Draken: I second that protest! {mutters} Stupid poetry assignment package…
OV: Yeah, I know. I had a brilliant poem, and I even made it Rhyme (per instructions) and then the teacher tells me that I have to have five different figures of speech in it! I only had two, dammit!

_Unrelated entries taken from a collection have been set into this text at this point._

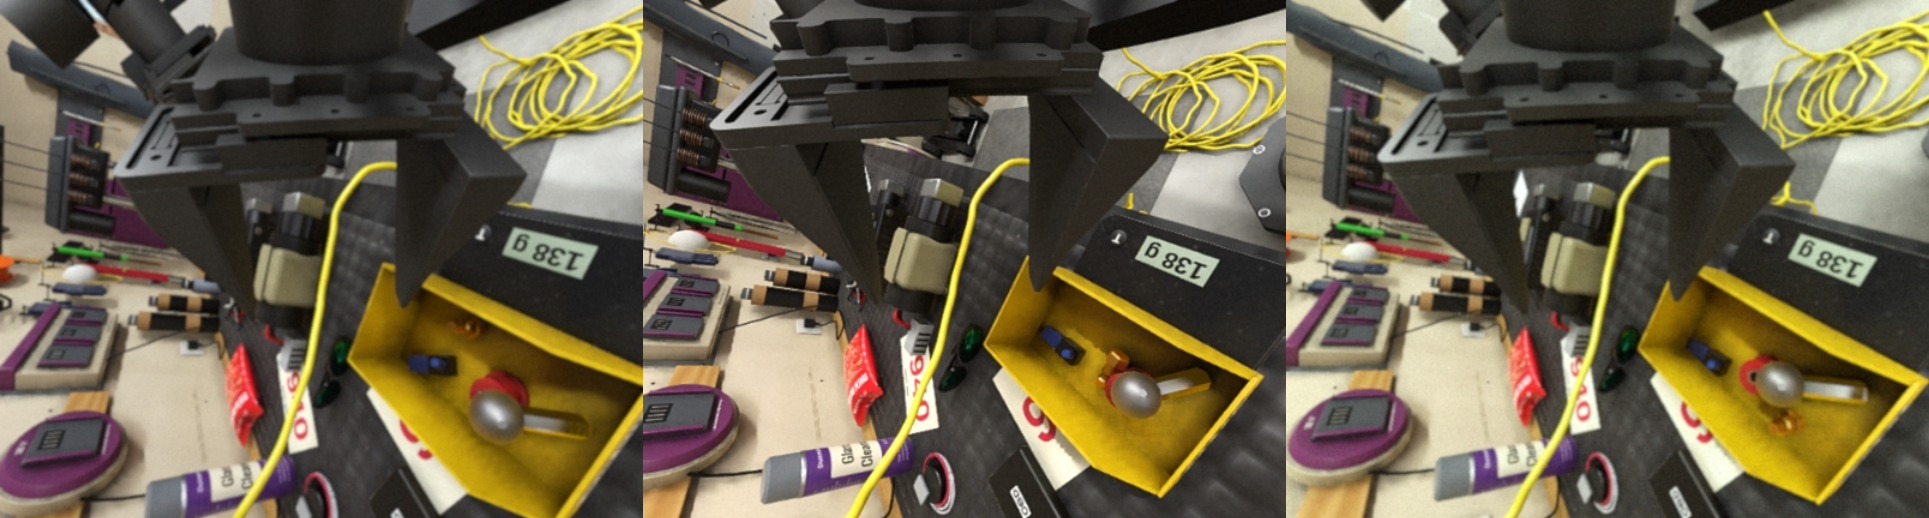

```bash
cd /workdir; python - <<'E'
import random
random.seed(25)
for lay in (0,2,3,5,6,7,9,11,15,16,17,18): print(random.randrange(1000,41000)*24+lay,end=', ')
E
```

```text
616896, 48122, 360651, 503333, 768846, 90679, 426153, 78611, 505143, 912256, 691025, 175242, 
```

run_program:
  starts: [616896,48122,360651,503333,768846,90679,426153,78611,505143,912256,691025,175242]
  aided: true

Ganon: {Glares} HEY! This is my bonus round, and I'm going to run this MY WAY!
OV/Draken: Yeah, yeah…
Ganon: Good. Now let me finish! A-hem…
---and his name is Ganon, King of the Gerudos, and king of all that is dark and evil in Hyrule. Standing a proud 6 foot 3, he has come onto the game show of HOT to smite the good guys and bring them utter and humiliating chaos.
Ganon: MUH-HA-HA-HA!!
Contestants: -__-;;;
Ganon: I summon my judges!
Three poes appear, and you soon see that they are the poe sisters, Beth, Joelle, and Amy.
Draken: Hehey, Hey, aren't there four poe sisters?
Beth: Yes, but Meg had another appointment with the ghosts at Hogwarts.
CP: Hogwarts? You mean in Harry Potter?
Joelle: Well, not in Harry Potter, but in the same universe, yes.
Draken: Sweet.
Ganon: Enough chat! {Audience of mean-looking baddies appear) Let's play…
Audience: H – O – T! HORRORS OF TIME!!
OV: HEY! Did I say that you could change the—
Ganon: SILENCE! This is my show now! For this round, you will be the contestants at MY bidding! MUH-HA-HA!
Zelda: Goddesses help us now…
CP: Oh shut up. How bad can it be?
Random person: NOOOOOOOOOOOOOOO! YOU JUST JINXED IT ALL!!!!!!
CP: {Bops him} Are you still hanging around here? Go away!
Random Person: {meekly} Okay…
You see the new set. The seven players are on a platform on one side of a sand pit, while a many-pathed road of marble slabs lead to the other side where Ganon is lounging in a large plushy chair.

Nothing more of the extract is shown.